Cloudy with a chance of SaaS: Covid-19 has accelerated lift-off into the cloud for financial market players

Cloudy with a chance of SaaS: Covid-19 has accelerated lift-off into the cloud for financial market players

Writing is on the wall for on-premises IT operations. Image: Photographer: Mike Kane/Bloomberg At the end of April 2020, just as the world was settling into hard lockdowns due to the Covid-19 pandemic, Microsoft CEO Satya Nadella delivered the company’s quarterly earnings report.

“We’ve had two years’ worth of digital transformation in two months,” she said. “From remote teamwork and learning, to sales and customer service, to critical cloud infrastructure and security — we are working alongside customers every day to help them adapt and stay open for business in a world of remote everything.”

That pace of change has continued over the last 18 months, cementing this brave new world of “remote everything” and accelerating tech megatrends such as cloud computing with its three iterations of Software as a Service (SaaS), Infrastructure as a Service (IaaS) and Platform as a Service (PaaS). The tech weather forecast remains distinctly cloudy, with reports coming in fast and furious of cloud growth north of 20% year on year. According to the latest forecast from Gartner , worldwide end-user spending on public cloud services will grow at 23.1% to $332.3 billion this year, up from $270 billion in 2020.

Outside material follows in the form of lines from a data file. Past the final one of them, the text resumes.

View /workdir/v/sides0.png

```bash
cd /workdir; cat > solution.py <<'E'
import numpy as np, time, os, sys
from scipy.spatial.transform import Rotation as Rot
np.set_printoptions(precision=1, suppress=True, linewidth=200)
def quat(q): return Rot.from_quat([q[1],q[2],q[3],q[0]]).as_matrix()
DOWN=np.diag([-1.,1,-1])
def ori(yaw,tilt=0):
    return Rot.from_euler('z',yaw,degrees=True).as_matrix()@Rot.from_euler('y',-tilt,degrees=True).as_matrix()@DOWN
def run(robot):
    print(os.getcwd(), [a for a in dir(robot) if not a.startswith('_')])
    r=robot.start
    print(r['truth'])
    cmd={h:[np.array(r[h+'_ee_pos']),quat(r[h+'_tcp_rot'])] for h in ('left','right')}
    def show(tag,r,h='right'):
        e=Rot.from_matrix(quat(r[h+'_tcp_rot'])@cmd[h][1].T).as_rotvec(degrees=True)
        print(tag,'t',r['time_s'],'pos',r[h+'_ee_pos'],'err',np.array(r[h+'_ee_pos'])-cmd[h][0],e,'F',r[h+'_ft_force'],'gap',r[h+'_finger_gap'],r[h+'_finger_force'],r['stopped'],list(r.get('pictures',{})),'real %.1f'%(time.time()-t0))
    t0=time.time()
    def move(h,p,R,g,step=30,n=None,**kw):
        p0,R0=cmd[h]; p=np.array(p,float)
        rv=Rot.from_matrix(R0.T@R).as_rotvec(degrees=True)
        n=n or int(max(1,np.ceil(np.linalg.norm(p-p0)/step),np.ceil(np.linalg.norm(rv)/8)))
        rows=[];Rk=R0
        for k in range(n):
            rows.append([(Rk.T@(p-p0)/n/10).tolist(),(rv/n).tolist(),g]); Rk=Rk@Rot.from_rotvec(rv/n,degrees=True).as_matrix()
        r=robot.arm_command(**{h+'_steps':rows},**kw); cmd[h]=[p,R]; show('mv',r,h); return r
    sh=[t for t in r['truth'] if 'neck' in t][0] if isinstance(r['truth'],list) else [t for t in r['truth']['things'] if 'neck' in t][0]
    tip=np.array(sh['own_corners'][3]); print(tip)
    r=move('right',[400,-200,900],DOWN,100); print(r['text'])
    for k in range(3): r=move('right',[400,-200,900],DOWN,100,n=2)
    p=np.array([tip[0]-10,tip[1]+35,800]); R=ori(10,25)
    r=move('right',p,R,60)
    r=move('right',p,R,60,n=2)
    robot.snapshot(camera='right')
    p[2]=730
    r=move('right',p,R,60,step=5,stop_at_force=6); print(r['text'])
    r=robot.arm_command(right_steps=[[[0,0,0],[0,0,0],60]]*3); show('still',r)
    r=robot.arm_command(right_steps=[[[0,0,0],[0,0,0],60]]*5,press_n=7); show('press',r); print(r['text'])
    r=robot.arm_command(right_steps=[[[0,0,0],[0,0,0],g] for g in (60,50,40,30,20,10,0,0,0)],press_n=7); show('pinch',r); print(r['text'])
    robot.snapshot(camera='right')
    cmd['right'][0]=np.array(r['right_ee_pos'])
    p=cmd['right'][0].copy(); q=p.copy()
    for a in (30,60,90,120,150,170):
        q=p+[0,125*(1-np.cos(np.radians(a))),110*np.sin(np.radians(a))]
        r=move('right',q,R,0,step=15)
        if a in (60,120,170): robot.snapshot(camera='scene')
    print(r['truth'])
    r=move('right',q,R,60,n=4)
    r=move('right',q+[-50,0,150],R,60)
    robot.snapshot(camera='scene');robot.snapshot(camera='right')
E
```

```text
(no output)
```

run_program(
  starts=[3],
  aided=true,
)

Michelle de Beer, managing director of South Africa-based software company Securities & Trading Technology (STT), says the company is supporting a lot more cloud-hosted environments lately. STT has been operating since 1985, providing software and technology solutions for players in the financial markets such as central banks, clearing houses, stock exchanges, corporate banks and central securities depository participants. The company, for example, supports 14 stock exchanges globally, including the Johannesburg Stock Exchange, the Nairobi Securities Exchange and the Trinidad and Tobago Stock Exchange.

“Our suite of software solutions has evolved over time, matching what financial markets need, and providing tailored products,” she says. “In terms of where we are going now? Definitely cloud native.”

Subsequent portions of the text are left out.